The Politics of Demonization

Jonathan Martin posted a blog this week that we wanted to share called the politics of demonization (demonic talk on immigration, & other things). Have you noticed the hateful ways that we characterize the “other” in public discourse? Jonathan suspects (and we agree) that there’s a powerful force driving this tendency in all of us. As he puts it “In the same way that love is not just something that God does, love is what God is; accusation is not what Satan does–it is what Satan is.”

Have you been falling for this trick of the enemy? Have you found yourself demonizing others?

We want to encourage you to read the entire piece by clicking on the link above, but here’s a portion of it we wanted to share here. And remember, if it has flesh and blood, it’s not the real enemy.

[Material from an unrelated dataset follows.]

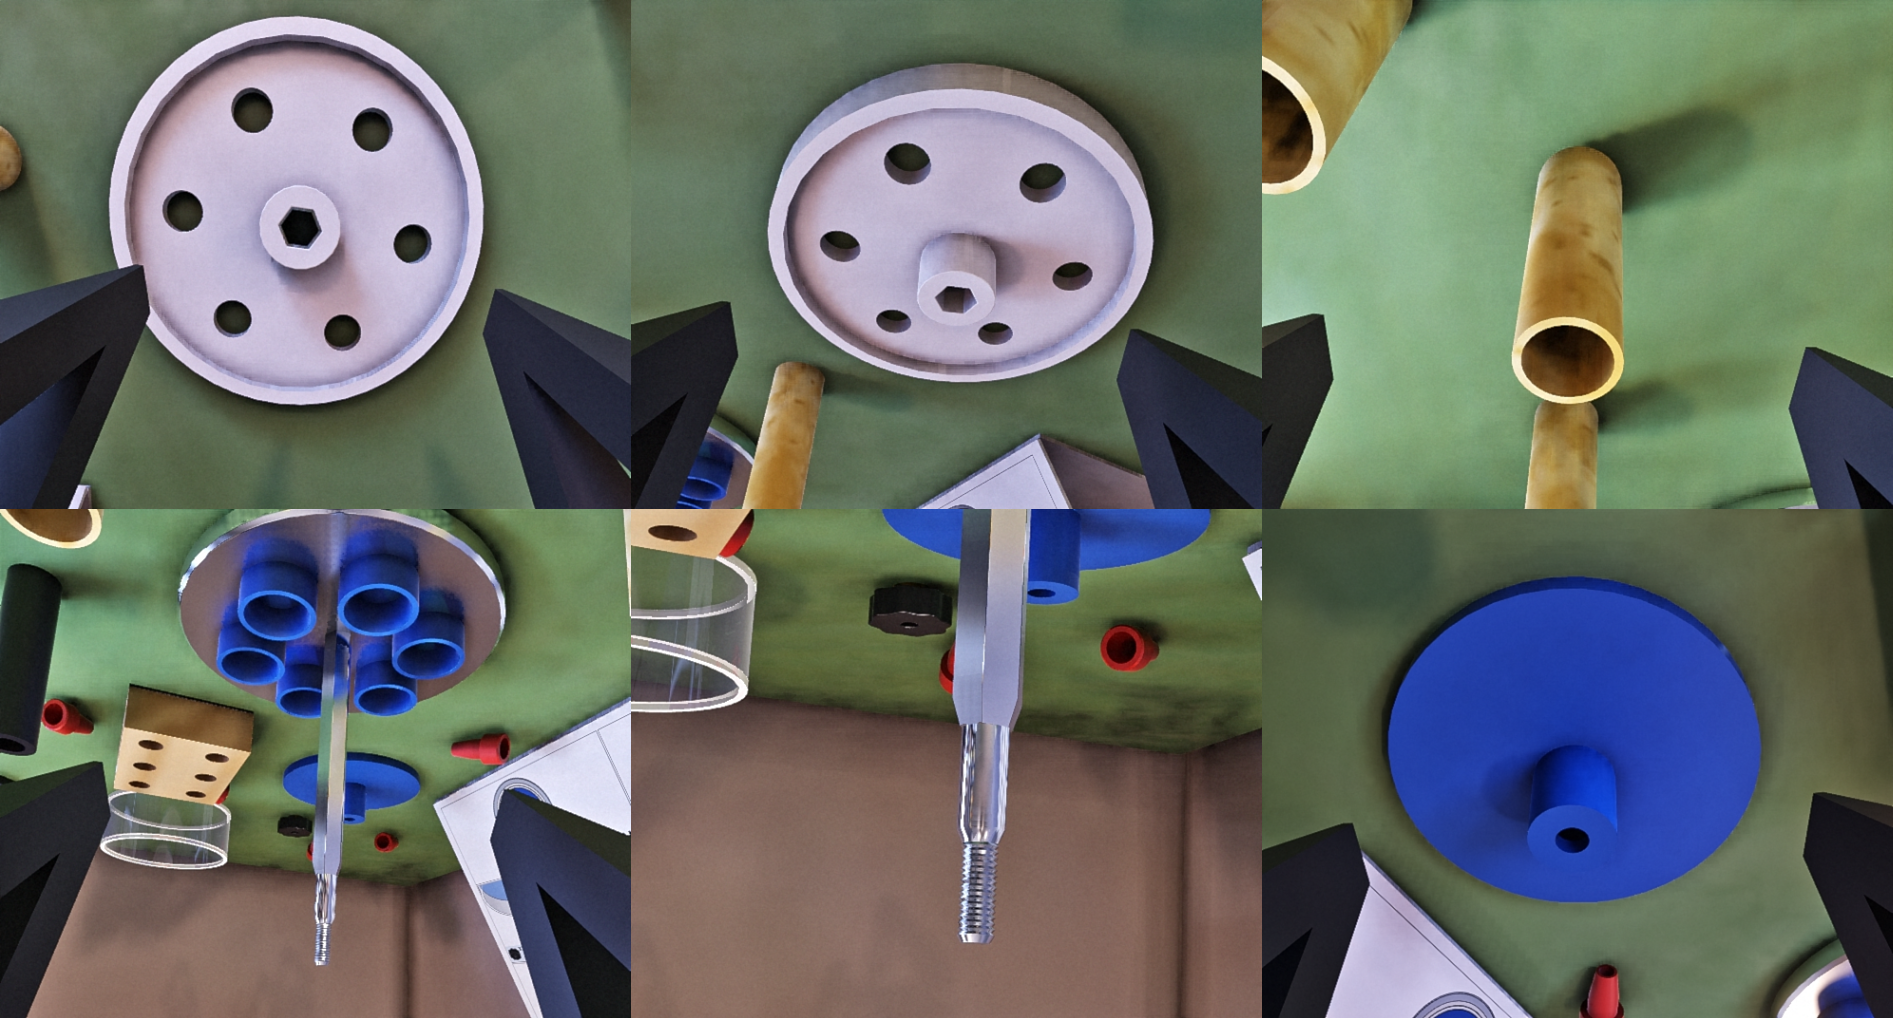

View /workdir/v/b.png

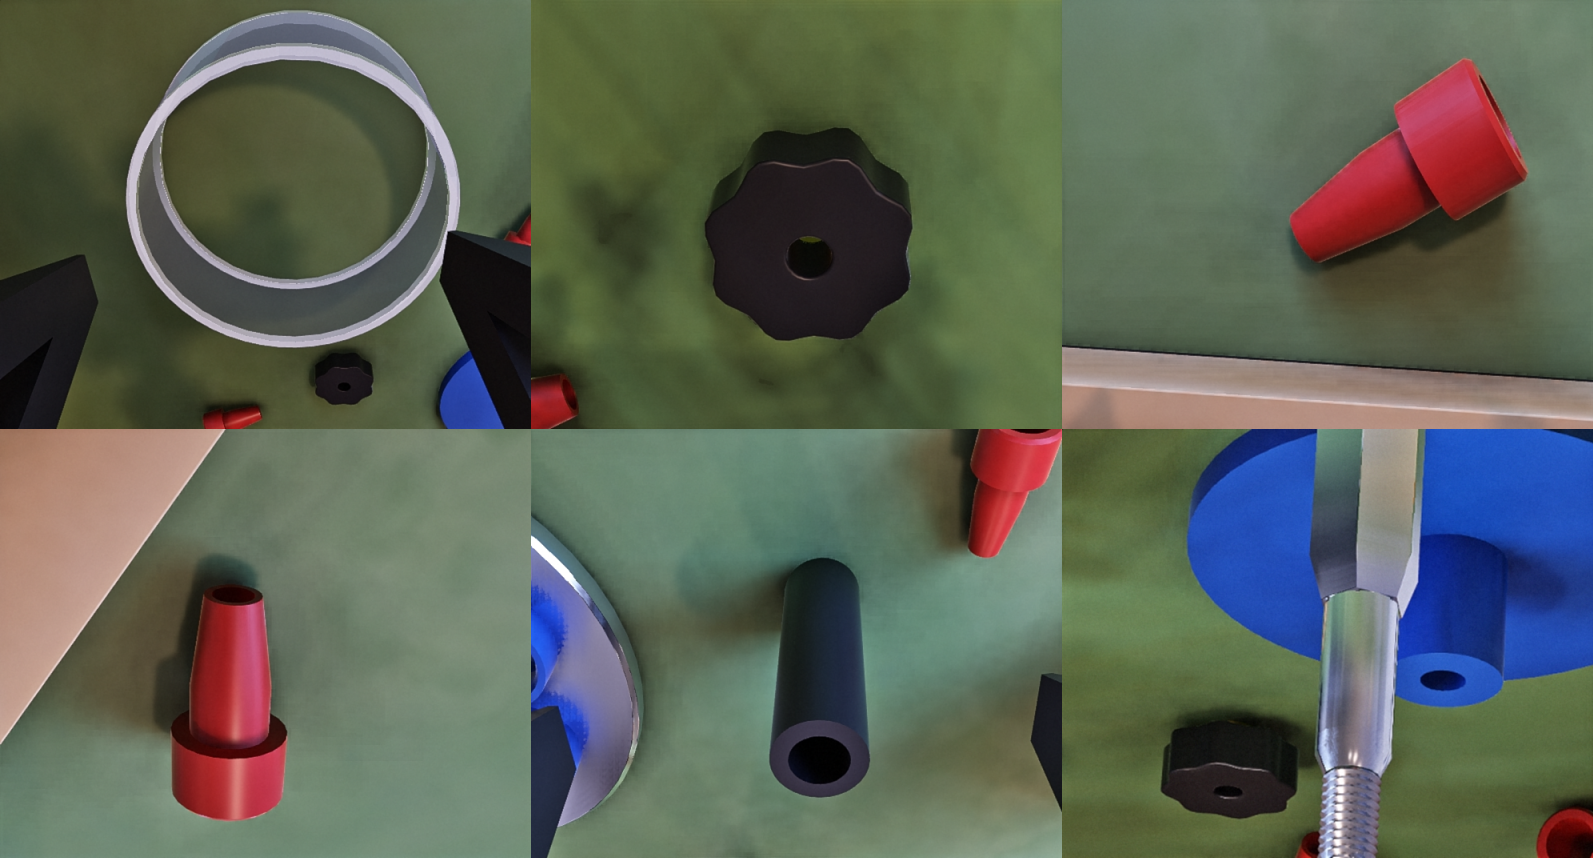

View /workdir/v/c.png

No wonder our rhetoric gets more and more forceful, the guiltier we feel about our own inability to affect positive change in the world. No wonder the language is so quickly inflated, when we find someone to crucify for our sins. We carry a profound amount of guilt, and the corporate exorcism that happens in the demonization of the other in our politics has real religious zeal, intoxicating moral energy behind it. The fact that it is fundamentally immoral energy doesn’t diminish its raw power. It’s a powerful thing to cleanse yourself on a Muslim, or a fundamentalist, a liberal, a conservative, a homosexual, an immigrant. It feels like it sanctifies us, even while it damns us. It is a powerful force in an individual, but much more so in a group or political party. Us vs. them, good guys vs. bad guys, white hats vs. black hats–it’s the collective madness that, when unleashed in a room turns a crowd into a mob. It’s the force of darkness that makes the people who a week prior cried “Hosanna” while Jesus walked one street, cry out “crucify him” a week later, as he walked down another.

Image by h.koppdelaney via Flickr.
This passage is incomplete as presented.